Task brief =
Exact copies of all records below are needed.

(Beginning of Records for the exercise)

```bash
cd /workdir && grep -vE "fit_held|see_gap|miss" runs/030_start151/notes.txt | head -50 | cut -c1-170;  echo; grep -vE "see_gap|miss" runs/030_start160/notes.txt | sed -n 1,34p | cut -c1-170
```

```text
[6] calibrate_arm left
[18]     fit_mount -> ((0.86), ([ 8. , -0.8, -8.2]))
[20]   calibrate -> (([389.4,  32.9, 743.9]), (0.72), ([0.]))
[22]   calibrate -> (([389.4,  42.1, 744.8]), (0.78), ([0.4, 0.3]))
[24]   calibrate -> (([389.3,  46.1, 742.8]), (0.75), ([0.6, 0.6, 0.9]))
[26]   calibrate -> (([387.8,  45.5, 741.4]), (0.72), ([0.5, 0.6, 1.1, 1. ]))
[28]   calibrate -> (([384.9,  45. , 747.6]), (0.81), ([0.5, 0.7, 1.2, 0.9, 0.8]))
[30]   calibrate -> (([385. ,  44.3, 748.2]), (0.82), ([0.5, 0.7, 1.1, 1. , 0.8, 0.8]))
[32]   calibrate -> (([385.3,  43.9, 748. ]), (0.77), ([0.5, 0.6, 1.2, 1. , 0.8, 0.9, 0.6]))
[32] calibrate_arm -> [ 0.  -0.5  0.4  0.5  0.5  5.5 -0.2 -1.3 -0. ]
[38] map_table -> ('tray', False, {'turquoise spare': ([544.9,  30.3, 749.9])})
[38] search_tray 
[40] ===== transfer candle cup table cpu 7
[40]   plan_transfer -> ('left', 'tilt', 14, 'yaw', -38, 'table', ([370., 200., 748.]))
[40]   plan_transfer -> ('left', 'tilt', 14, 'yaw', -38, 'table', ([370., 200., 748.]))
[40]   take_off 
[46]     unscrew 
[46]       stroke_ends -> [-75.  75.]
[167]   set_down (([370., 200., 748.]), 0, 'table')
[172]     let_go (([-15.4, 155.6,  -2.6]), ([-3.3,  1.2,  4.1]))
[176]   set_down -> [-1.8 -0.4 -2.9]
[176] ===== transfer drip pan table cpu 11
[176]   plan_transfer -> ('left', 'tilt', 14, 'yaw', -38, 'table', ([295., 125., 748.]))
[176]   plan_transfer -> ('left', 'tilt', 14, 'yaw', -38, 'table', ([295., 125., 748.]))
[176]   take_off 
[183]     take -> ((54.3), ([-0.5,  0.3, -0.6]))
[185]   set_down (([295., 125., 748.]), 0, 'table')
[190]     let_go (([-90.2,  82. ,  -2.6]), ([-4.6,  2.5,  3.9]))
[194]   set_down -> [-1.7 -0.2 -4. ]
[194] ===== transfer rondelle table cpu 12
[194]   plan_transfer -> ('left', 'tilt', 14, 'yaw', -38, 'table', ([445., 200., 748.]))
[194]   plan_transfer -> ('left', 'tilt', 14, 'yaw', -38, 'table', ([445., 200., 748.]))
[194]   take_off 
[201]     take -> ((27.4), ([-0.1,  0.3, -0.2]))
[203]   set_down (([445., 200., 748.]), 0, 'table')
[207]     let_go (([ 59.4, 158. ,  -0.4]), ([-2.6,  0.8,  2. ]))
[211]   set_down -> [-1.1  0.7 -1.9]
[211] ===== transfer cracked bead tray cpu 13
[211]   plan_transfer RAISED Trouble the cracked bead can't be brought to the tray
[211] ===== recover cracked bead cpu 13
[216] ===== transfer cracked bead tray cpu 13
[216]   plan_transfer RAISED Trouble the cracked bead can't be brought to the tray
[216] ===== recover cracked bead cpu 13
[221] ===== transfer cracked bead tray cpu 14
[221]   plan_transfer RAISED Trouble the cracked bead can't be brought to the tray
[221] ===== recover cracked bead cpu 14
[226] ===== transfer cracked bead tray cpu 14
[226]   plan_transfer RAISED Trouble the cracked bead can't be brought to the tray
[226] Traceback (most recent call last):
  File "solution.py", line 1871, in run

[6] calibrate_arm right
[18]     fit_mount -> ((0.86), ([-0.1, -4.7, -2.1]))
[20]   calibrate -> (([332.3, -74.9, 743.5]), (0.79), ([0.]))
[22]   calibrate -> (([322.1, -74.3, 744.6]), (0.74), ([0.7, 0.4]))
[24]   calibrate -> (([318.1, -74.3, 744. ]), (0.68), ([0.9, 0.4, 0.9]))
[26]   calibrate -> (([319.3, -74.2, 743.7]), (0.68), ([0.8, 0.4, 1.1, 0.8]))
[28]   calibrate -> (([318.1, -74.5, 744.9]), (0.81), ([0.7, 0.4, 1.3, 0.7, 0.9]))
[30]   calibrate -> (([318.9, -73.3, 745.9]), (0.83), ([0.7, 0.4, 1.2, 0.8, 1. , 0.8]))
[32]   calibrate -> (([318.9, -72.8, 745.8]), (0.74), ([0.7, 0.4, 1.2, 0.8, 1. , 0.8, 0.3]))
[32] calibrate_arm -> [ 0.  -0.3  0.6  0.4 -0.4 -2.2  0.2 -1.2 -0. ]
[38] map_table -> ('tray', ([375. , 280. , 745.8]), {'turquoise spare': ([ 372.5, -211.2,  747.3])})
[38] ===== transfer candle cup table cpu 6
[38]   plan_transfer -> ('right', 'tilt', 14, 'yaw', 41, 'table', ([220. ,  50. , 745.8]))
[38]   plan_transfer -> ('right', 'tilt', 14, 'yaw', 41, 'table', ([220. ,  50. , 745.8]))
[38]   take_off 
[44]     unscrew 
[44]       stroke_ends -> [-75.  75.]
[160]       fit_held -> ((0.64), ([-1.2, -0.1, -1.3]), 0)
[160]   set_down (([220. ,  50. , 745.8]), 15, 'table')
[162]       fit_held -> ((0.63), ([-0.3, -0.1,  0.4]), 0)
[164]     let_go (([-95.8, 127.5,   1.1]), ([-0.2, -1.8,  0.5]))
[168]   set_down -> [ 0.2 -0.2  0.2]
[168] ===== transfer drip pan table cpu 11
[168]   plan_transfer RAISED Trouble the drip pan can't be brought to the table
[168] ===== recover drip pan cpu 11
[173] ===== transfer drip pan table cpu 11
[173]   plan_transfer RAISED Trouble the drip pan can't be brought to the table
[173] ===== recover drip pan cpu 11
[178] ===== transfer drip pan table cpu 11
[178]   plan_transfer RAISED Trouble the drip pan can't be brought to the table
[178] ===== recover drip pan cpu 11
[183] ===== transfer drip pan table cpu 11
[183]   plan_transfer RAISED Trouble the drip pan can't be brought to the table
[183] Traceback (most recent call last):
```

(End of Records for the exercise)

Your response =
```bash
cd /workdir && grep -vE "fit_held|see_gap|miss" runs/030_start151/notes.txt | head -50 | cut -c1-170;  echo; grep -vE "see_gap|miss" runs/030_start160/notes.txt | sed -n 1,34p | cut -c1-170
```

```text
[6] calibrate_arm left
[18]     fit_mount -> ((0.86), ([ 8. , -0.8, -8.2]))
[20]   calibrate -> (([389.4,  32.9, 743.9]), (0.72), ([0.]))
[22]   calibrate -> (([389.4,  42.1, 744.8]), (0.78), ([0.4, 0.3]))
[24]   calibrate -> (([389.3,  46.1, 742.8]), (0.75), ([0.6, 0.6, 0.9]))
[26]   calibrate -> (([387.8,  45.5, 741.4]), (0.72), ([0.5, 0.6, 1.1, 1. ]))
[28]   calibrate -> (([384.9,  45. , 747.6]), (0.81), ([0.5, 0.7, 1.2, 0.9, 0.8]))
[30]   calibrate -> (([385. ,  44.3, 748.2]), (0.82), ([0.5, 0.7, 1.1, 1. , 0.8, 0.8]))
[32]   calibrate -> (([385.3,  43.9, 748. ]), (0.77), ([0.5, 0.6, 1.2, 1. , 0.8, 0.9, 0.6]))
[32] calibrate_arm -> [ 0.  -0.5  0.4  0.5  0.5  5.5 -0.2 -1.3 -0. ]
[38] map_table -> ('tray', False, {'turquoise spare': ([544.9,  30.3, 749.9])})
[38] search_tray 
[40] ===== transfer candle cup table cpu 7
[40]   plan_transfer -> ('left', 'tilt', 14, 'yaw', -38, 'table', ([370., 200., 748.]))
[40]   plan_transfer -> ('left', 'tilt', 14, 'yaw', -38, 'table', ([370., 200., 748.]))
[40]   take_off 
[46]     unscrew 
[46]       stroke_ends -> [-75.  75.]
[167]   set_down (([370., 200., 748.]), 0, 'table')
[172]     let_go (([-15.4, 155.6,  -2.6]), ([-3.3,  1.2,  4.1]))
[176]   set_down -> [-1.8 -0.4 -2.9]
[176] ===== transfer drip pan table cpu 11
[176]   plan_transfer -> ('left', 'tilt', 14, 'yaw', -38, 'table', ([295., 125., 748.]))
[176]   plan_transfer -> ('left', 'tilt', 14, 'yaw', -38, 'table', ([295., 125., 748.]))
[176]   take_off 
[183]     take -> ((54.3), ([-0.5,  0.3, -0.6]))
[185]   set_down (([295., 125., 748.]), 0, 'table')
[190]     let_go (([-90.2,  82. ,  -2.6]), ([-4.6,  2.5,  3.9]))
[194]   set_down -> [-1.7 -0.2 -4. ]
[194] ===== transfer rondelle table cpu 12
[194]   plan_transfer -> ('left', 'tilt', 14, 'yaw', -38, 'table', ([445., 200., 748.]))
[194]   plan_transfer -> ('left', 'tilt', 14, 'yaw', -38, 'table', ([445., 200., 748.]))
[194]   take_off 
[201]     take -> ((27.4), ([-0.1,  0.3, -0.2]))
[203]   set_down (([445., 200., 748.]), 0, 'table')
[207]     let_go (([ 59.4, 158. ,  -0.4]), ([-2.6,  0.8,  2. ]))
[211]   set_down -> [-1.1  0.7 -1.9]
[211] ===== transfer cracked bead tray cpu 13
[211]   plan_transfer RAISED Trouble the cracked bead can't be brought to the tray
[211] ===== recover cracked bead cpu 13
[216] ===== transfer cracked bead tray cpu 13
[216]   plan_transfer RAISED Trouble the cracked bead can't be brought to the tray
[216] ===== recover cracked bead cpu 13
[221] ===== transfer cracked bead tray cpu 14
[221]   plan_transfer RAISED Trouble the cracked bead can't be brought to the tray
[221] ===== recover cracked bead cpu 14
[226] ===== transfer cracked bead tray cpu 14
[226]   plan_transfer RAISED Trouble the cracked bead can't be brought to the tray
[226] Traceback (most recent call last):
  File "solution.py", line 1871, in run

[6] calibrate_arm right
[18]     fit_mount -> ((0.86), ([-0.1, -4.7, -2.1]))
[20]   calibrate -> (([332.3, -74.9, 743.5]), (0.79), ([0.]))
[22]   calibrate -> (([322.1, -74.3, 744.6]), (0.74), ([0.7, 0.4]))
[24]   calibrate -> (([318.1, -74.3, 744. ]), (0.68), ([0.9, 0.4, 0.9]))
[26]   calibrate -> (([319.3, -74.2, 743.7]), (0.68), ([0.8, 0.4, 1.1, 0.8]))
[28]   calibrate -> (([318.1, -74.5, 744.9]), (0.81), ([0.7, 0.4, 1.3, 0.7, 0.9]))
[30]   calibrate -> (([318.9, -73.3, 745.9]), (0.83), ([0.7, 0.4, 1.2, 0.8, 1. , 0.8]))
[32]   calibrate -> (([318.9, -72.8, 745.8]), (0.74), ([0.7, 0.4, 1.2, 0.8, 1. , 0.8, 0.3]))
[32] calibrate_arm -> [ 0.  -0.3  0.6  0.4 -0.4 -2.2  0.2 -1.2 -0. ]
[38] map_table -> ('tray', ([375. , 280. , 745.8]), {'turquoise spare': ([ 372.5, -211.2,  747.3])})
[38] ===== transfer candle cup table cpu 6
[38]   plan_transfer -> ('right', 'tilt', 14, 'yaw', 41, 'table', ([220. ,  50. , 745.8]))
[38]   plan_transfer -> ('right', 'tilt', 14, 'yaw', 41, 'table', ([220. ,  50. , 745.8]))
[38]   take_off 
[44]     unscrew 
[44]       stroke_ends -> [-75.  75.]
[160]       fit_held -> ((0.64), ([-1.2, -0.1, -1.3]), 0)
[160]   set_down (([220. ,  50. , 745.8]), 15, 'table')
[162]       fit_held -> ((0.63), ([-0.3, -0.1,  0.4]), 0)
[164]     let_go (([-95.8, 127.5,   1.1]), ([-0.2, -1.8,  0.5]))
[168]   set_down -> [ 0.2 -0.2  0.2]
[168] ===== transfer drip pan table cpu 11
[168]   plan_transfer RAISED Trouble the drip pan can't be brought to the table
[168] ===== recover drip pan cpu 11
[173] ===== transfer drip pan table cpu 11
[173]   plan_transfer RAISED Trouble the drip pan can't be brought to the table
[173] ===== recover drip pan cpu 11
[178] ===== transfer drip pan table cpu 11
[178]   plan_transfer RAISED Trouble the drip pan can't be brought to the table
[178] ===== recover drip pan cpu 11
[183] ===== transfer drip pan table cpu 11
[183]   plan_transfer RAISED Trouble the drip pan can't be brought to the table
[183] Traceback (most recent call last):
```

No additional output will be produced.